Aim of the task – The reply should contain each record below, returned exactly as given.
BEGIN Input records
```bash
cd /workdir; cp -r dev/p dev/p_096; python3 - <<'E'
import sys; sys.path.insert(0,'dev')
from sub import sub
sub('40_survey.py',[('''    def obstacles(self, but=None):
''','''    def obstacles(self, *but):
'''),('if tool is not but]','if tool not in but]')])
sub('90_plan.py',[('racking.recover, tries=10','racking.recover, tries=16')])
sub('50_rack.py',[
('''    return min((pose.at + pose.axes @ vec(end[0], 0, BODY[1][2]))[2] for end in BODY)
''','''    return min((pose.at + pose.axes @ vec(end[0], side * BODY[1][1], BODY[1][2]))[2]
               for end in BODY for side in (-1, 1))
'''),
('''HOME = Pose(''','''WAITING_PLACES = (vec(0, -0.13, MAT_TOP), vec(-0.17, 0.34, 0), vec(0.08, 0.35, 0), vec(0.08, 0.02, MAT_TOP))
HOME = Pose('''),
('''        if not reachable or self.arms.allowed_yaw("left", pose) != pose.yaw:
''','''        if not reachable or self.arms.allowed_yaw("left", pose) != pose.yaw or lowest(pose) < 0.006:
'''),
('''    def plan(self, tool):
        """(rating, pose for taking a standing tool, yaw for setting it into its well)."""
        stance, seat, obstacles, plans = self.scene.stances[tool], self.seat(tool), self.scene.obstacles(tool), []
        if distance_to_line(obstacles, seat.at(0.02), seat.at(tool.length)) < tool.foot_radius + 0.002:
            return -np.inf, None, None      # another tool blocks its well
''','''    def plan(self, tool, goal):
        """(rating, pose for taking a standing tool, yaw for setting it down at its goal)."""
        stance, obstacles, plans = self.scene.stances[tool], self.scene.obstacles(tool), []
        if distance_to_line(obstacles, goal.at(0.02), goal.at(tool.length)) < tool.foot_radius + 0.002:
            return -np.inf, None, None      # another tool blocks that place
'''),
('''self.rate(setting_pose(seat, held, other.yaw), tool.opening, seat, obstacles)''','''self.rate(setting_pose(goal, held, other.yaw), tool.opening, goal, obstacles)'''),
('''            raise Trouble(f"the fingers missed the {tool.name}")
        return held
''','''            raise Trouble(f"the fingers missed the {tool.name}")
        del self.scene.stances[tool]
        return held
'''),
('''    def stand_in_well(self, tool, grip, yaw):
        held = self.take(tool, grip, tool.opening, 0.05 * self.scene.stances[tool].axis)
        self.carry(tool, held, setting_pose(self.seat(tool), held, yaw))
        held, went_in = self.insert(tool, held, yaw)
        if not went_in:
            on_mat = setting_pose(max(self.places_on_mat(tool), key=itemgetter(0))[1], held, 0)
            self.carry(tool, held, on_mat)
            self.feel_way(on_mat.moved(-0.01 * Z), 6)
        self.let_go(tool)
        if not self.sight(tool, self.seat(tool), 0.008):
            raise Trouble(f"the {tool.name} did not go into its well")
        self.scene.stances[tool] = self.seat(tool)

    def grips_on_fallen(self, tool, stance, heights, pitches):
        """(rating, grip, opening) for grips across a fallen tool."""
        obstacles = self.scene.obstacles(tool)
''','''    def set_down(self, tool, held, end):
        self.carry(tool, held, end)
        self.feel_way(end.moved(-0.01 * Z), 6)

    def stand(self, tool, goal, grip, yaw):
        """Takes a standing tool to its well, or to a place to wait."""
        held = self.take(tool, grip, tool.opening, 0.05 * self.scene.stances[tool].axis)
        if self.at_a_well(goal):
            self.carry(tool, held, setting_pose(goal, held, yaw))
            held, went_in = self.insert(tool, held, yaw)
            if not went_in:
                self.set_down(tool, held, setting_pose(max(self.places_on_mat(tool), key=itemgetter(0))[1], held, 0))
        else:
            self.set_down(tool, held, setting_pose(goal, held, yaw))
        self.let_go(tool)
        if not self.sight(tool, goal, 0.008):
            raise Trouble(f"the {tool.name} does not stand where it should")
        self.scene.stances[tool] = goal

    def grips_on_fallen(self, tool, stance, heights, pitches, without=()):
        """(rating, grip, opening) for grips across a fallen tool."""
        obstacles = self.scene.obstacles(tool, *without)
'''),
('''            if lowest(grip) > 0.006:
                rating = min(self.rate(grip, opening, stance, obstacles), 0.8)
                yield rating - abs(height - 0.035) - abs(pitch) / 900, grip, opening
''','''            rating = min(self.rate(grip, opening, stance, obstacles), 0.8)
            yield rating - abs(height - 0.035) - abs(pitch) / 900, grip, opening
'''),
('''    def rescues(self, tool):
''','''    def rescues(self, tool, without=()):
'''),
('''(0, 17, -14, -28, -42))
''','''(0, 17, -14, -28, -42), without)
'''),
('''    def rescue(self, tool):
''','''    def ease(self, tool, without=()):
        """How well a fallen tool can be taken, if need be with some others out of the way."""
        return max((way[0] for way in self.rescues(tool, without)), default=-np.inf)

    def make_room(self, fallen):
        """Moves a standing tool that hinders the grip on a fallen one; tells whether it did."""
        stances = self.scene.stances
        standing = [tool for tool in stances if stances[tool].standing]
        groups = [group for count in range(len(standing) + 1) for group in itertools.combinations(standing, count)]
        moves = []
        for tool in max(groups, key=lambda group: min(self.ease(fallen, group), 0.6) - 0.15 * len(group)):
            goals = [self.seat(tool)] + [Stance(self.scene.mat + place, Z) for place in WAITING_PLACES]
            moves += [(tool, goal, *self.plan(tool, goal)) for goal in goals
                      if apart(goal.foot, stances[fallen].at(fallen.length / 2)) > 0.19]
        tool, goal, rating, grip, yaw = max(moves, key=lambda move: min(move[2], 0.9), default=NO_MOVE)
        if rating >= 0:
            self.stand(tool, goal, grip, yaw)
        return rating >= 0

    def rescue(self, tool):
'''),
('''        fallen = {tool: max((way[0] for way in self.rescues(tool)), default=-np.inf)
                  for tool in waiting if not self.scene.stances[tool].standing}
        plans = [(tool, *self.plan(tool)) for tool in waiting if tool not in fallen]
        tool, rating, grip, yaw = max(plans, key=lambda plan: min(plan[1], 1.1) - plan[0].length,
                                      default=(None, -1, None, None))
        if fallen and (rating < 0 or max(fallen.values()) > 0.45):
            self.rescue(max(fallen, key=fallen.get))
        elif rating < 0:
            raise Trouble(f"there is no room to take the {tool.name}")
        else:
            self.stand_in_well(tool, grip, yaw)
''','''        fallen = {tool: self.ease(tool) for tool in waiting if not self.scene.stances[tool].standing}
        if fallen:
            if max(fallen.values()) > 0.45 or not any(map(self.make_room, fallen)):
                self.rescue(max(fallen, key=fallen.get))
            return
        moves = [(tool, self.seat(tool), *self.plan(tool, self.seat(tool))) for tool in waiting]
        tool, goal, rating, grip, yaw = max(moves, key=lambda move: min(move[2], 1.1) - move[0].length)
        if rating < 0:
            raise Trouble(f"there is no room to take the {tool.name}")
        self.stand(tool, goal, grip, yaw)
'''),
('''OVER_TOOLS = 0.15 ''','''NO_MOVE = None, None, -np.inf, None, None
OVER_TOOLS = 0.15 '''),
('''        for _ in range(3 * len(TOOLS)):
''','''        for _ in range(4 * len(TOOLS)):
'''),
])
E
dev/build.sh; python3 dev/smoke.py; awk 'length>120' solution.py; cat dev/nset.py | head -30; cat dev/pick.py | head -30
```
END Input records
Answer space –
```bash
cd /workdir; cp -r dev/p dev/p_096; python3 - <<'E'
import sys; sys.path.insert(0,'dev')
from sub import sub
sub('40_survey.py',[('''    def obstacles(self, but=None):
''','''    def obstacles(self, *but):
'''),('if tool is not but]','if tool not in but]')])
sub('90_plan.py',[('racking.recover, tries=10','racking.recover, tries=16')])
sub('50_rack.py',[
('''    return min((pose.at + pose.axes @ vec(end[0], 0, BODY[1][2]))[2] for end in BODY)
''','''    return min((pose.at + pose.axes @ vec(end[0], side * BODY[1][1], BODY[1][2]))[2]
               for end in BODY for side in (-1, 1))
'''),
('''HOME = Pose(''','''WAITING_PLACES = (vec(0, -0.13, MAT_TOP), vec(-0.17, 0.34, 0), vec(0.08, 0.35, 0), vec(0.08, 0.02, MAT_TOP))
HOME = Pose('''),
('''        if not reachable or self.arms.allowed_yaw("left", pose) != pose.yaw:
''','''        if not reachable or self.arms.allowed_yaw("left", pose) != pose.yaw or lowest(pose) < 0.006:
'''),
('''    def plan(self, tool):
        """(rating, pose for taking a standing tool, yaw for setting it into its well)."""
        stance, seat, obstacles, plans = self.scene.stances[tool], self.seat(tool), self.scene.obstacles(tool), []
        if distance_to_line(obstacles, seat.at(0.02), seat.at(tool.length)) < tool.foot_radius + 0.002:
            return -np.inf, None, None      # another tool blocks its well
''','''    def plan(self, tool, goal):
        """(rating, pose for taking a standing tool, yaw for setting it down at its goal)."""
        stance, obstacles, plans = self.scene.stances[tool], self.scene.obstacles(tool), []
        if distance_to_line(obstacles, goal.at(0.02), goal.at(tool.length)) < tool.foot_radius + 0.002:
            return -np.inf, None, None      # another tool blocks that place
'''),
('''self.rate(setting_pose(seat, held, other.yaw), tool.opening, seat, obstacles)''','''self.rate(setting_pose(goal, held, other.yaw), tool.opening, goal, obstacles)'''),
('''            raise Trouble(f"the fingers missed the {tool.name}")
        return held
''','''            raise Trouble(f"the fingers missed the {tool.name}")
        del self.scene.stances[tool]
        return held
'''),
('''    def stand_in_well(self, tool, grip, yaw):
        held = self.take(tool, grip, tool.opening, 0.05 * self.scene.stances[tool].axis)
        self.carry(tool, held, setting_pose(self.seat(tool), held, yaw))
        held, went_in = self.insert(tool, held, yaw)
        if not went_in:
            on_mat = setting_pose(max(self.places_on_mat(tool), key=itemgetter(0))[1], held, 0)
            self.carry(tool, held, on_mat)
            self.feel_way(on_mat.moved(-0.01 * Z), 6)
        self.let_go(tool)
        if not self.sight(tool, self.seat(tool), 0.008):
            raise Trouble(f"the {tool.name} did not go into its well")
        self.scene.stances[tool] = self.seat(tool)

    def grips_on_fallen(self, tool, stance, heights, pitches):
        """(rating, grip, opening) for grips across a fallen tool."""
        obstacles = self.scene.obstacles(tool)
''','''    def set_down(self, tool, held, end):
        self.carry(tool, held, end)
        self.feel_way(end.moved(-0.01 * Z), 6)

    def stand(self, tool, goal, grip, yaw):
        """Takes a standing tool to its well, or to a place to wait."""
        held = self.take(tool, grip, tool.opening, 0.05 * self.scene.stances[tool].axis)
        if self.at_a_well(goal):
            self.carry(tool, held, setting_pose(goal, held, yaw))
            held, went_in = self.insert(tool, held, yaw)
            if not went_in:
                self.set_down(tool, held, setting_pose(max(self.places_on_mat(tool), key=itemgetter(0))[1], held, 0))
        else:
            self.set_down(tool, held, setting_pose(goal, held, yaw))
        self.let_go(tool)
        if not self.sight(tool, goal, 0.008):
            raise Trouble(f"the {tool.name} does not stand where it should")
        self.scene.stances[tool] = goal

    def grips_on_fallen(self, tool, stance, heights, pitches, without=()):
        """(rating, grip, opening) for grips across a fallen tool."""
        obstacles = self.scene.obstacles(tool, *without)
'''),
('''            if lowest(grip) > 0.006:
                rating = min(self.rate(grip, opening, stance, obstacles), 0.8)
                yield rating - abs(height - 0.035) - abs(pitch) / 900, grip, opening
''','''            rating = min(self.rate(grip, opening, stance, obstacles), 0.8)
            yield rating - abs(height - 0.035) - abs(pitch) / 900, grip, opening
'''),
('''    def rescues(self, tool):
''','''    def rescues(self, tool, without=()):
'''),
('''(0, 17, -14, -28, -42))
''','''(0, 17, -14, -28, -42), without)
'''),
('''    def rescue(self, tool):
''','''    def ease(self, tool, without=()):
        """How well a fallen tool can be taken, if need be with some others out of the way."""
        return max((way[0] for way in self.rescues(tool, without)), default=-np.inf)

    def make_room(self, fallen):
        """Moves a standing tool that hinders the grip on a fallen one; tells whether it did."""
        stances = self.scene.stances
        standing = [tool for tool in stances if stances[tool].standing]
        groups = [group for count in range(len(standing) + 1) for group in itertools.combinations(standing, count)]
        moves = []
        for tool in max(groups, key=lambda group: min(self.ease(fallen, group), 0.6) - 0.15 * len(group)):
            goals = [self.seat(tool)] + [Stance(self.scene.mat + place, Z) for place in WAITING_PLACES]
            moves += [(tool, goal, *self.plan(tool, goal)) for goal in goals
                      if apart(goal.foot, stances[fallen].at(fallen.length / 2)) > 0.19]
        tool, goal, rating, grip, yaw = max(moves, key=lambda move: min(move[2], 0.9), default=NO_MOVE)
        if rating >= 0:
            self.stand(tool, goal, grip, yaw)
        return rating >= 0

    def rescue(self, tool):
'''),
('''        fallen = {tool: max((way[0] for way in self.rescues(tool)), default=-np.inf)
                  for tool in waiting if not self.scene.stances[tool].standing}
        plans = [(tool, *self.plan(tool)) for tool in waiting if tool not in fallen]
        tool, rating, grip, yaw = max(plans, key=lambda plan: min(plan[1], 1.1) - plan[0].length,
                                      default=(None, -1, None, None))
        if fallen and (rating < 0 or max(fallen.values()) > 0.45):
            self.rescue(max(fallen, key=fallen.get))
        elif rating < 0:
            raise Trouble(f"there is no room to take the {tool.name}")
        else:
            self.stand_in_well(tool, grip, yaw)
''','''        fallen = {tool: self.ease(tool) for tool in waiting if not self.scene.stances[tool].standing}
        if fallen:
            if max(fallen.values()) > 0.45 or not any(map(self.make_room, fallen)):
                self.rescue(max(fallen, key=fallen.get))
            return
        moves = [(tool, self.seat(tool), *self.plan(tool, self.seat(tool))) for tool in waiting]
        tool, goal, rating, grip, yaw = max(moves, key=lambda move: min(move[2], 1.1) - move[0].length)
        if rating < 0:
            raise Trouble(f"there is no room to take the {tool.name}")
        self.stand(tool, goal, grip, yaw)
'''),
('''OVER_TOOLS = 0.15 ''','''NO_MOVE = None, None, -np.inf, None, None
OVER_TOOLS = 0.15 '''),
('''        for _ in range(3 * len(TOOLS)):
''','''        for _ in range(4 * len(TOOLS)):
'''),
])
E
dev/build.sh; python3 dev/smoke.py; awk 'length>120' solution.py; cat dev/nset.py | head -30; cat dev/pick.py | head -30
```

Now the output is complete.